Archaeological Mystery

The mysterious process of mummification of the deceased in Italy

During the 17th century, a striking discovery was made in the fortified town of Venzone, Italy, where a number of mummified bodies were found in the chapel’s crypt. However, the method by which the bodies became mummified remained a puzzle. Ever since the corpses were taken out of the crypt, experts in the field of archaeology have been captivated by the natural mummification process that had occurred, yet to this day, it remains an enigma.

The mummies were spotted during construction

Following the Friuli earthquake of 1976, the Venzone Mummies were moved to a temporary shelter.

In 1647, workers were carrying out renovations on the cathedral of Venzone when they stumbled upon the initial mummy. Their job was to enlarge the 14th-century chapel and they were working in the crypt when they came upon the sepulcher below the ground.

This mummy was in a distinct condition and originated from the 1300s when the tomb was first constructed.
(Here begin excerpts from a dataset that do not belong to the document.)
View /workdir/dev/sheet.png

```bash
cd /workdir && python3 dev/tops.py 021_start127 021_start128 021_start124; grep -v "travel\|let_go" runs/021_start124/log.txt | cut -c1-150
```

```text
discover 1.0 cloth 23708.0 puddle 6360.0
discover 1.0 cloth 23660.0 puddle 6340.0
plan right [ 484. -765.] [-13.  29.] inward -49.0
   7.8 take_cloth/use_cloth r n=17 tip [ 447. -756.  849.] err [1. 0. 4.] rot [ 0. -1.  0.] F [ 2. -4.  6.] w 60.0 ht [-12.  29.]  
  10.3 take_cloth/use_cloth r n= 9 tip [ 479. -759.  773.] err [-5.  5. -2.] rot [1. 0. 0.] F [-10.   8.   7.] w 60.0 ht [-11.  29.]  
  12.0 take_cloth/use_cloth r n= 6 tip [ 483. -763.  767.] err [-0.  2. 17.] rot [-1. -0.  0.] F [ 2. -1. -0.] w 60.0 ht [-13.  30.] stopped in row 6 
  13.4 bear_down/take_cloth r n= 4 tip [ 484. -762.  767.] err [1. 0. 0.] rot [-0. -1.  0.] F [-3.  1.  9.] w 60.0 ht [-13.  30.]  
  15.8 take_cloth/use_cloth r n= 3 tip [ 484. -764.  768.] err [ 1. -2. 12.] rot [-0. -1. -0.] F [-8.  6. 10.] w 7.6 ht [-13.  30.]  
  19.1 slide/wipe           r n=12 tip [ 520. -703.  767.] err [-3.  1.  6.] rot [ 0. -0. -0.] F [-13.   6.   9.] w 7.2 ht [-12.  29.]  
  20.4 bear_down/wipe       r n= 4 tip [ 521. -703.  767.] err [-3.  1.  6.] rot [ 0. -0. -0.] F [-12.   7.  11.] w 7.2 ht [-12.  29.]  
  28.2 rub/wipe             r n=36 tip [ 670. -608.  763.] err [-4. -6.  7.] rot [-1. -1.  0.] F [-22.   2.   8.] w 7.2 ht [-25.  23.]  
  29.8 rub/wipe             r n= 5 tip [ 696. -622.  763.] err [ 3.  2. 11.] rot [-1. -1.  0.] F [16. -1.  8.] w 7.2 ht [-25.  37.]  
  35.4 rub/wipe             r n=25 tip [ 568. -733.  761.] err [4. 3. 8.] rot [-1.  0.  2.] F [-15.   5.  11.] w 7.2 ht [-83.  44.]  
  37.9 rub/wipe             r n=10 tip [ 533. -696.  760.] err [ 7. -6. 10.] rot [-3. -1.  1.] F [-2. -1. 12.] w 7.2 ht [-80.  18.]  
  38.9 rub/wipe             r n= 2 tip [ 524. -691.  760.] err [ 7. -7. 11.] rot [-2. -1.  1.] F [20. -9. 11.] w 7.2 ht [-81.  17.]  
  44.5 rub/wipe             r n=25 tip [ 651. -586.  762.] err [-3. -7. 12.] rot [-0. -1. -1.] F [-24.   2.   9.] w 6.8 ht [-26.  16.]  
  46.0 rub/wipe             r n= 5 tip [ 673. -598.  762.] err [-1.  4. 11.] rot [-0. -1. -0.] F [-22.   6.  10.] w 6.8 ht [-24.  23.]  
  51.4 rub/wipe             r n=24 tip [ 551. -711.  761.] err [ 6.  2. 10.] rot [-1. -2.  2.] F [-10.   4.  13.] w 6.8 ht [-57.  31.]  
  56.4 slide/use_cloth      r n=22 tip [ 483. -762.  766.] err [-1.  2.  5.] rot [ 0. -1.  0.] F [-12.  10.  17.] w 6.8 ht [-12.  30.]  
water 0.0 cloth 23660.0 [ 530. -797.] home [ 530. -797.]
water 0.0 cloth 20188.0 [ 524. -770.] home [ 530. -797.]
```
The body had no moisture left and the skin had become dry, comparable to parchment paper. It had a weight of roughly 33 pounds and its back was arched, leading it to be called “Gobbo” (which means hunchback). The construction workers couldn’t extract Gobbo carefully and thus left it in place.

More Mummies Were Discovered

Mummies of Venzone, 14th-19th century, preserved in the crypt of the Chapel of St Michael, Venzone, Friuli-Venezia Giulia, Italy, ca 1910.

Subsequently, additional mummies, amounting to 40 in total, were uncovered in the same crypt. All of them weighed between 22 and 44 pounds and shared the common attribute of being completely dehydrated and conserved. However, it wasn’t until the 19th century that they were retrieved from the tomb and moved above ground. These mummies were transported to various locations, such as the Museum of Vienna, the University Cabinet of Padua, and the Church of the Invalids in Paris.

Out of the 21 mummies originally found in the Upper Chapel, 15 can still be viewed in Venzone. However, in 1976, a powerful earthquake struck the area, causing severe damage to several buildings, including the chapel where the mummies were kept. Unfortunately, six of the mummies were destroyed, while the remaining ones were able to survive and can still be seen in Venzone today, which has since been reconstructed.

How were the mummies so naturally well preserved?

Crypt in the Chapel of St Michael with the Mummies of Venzone, 14th-19th century, crypt in the Chapel of St Michael, Venzone, Friuli-Venezia Giulia, Italy, photograph from Istituto Italiano d’Arti Grafiche, Bergamo, 1910-1913.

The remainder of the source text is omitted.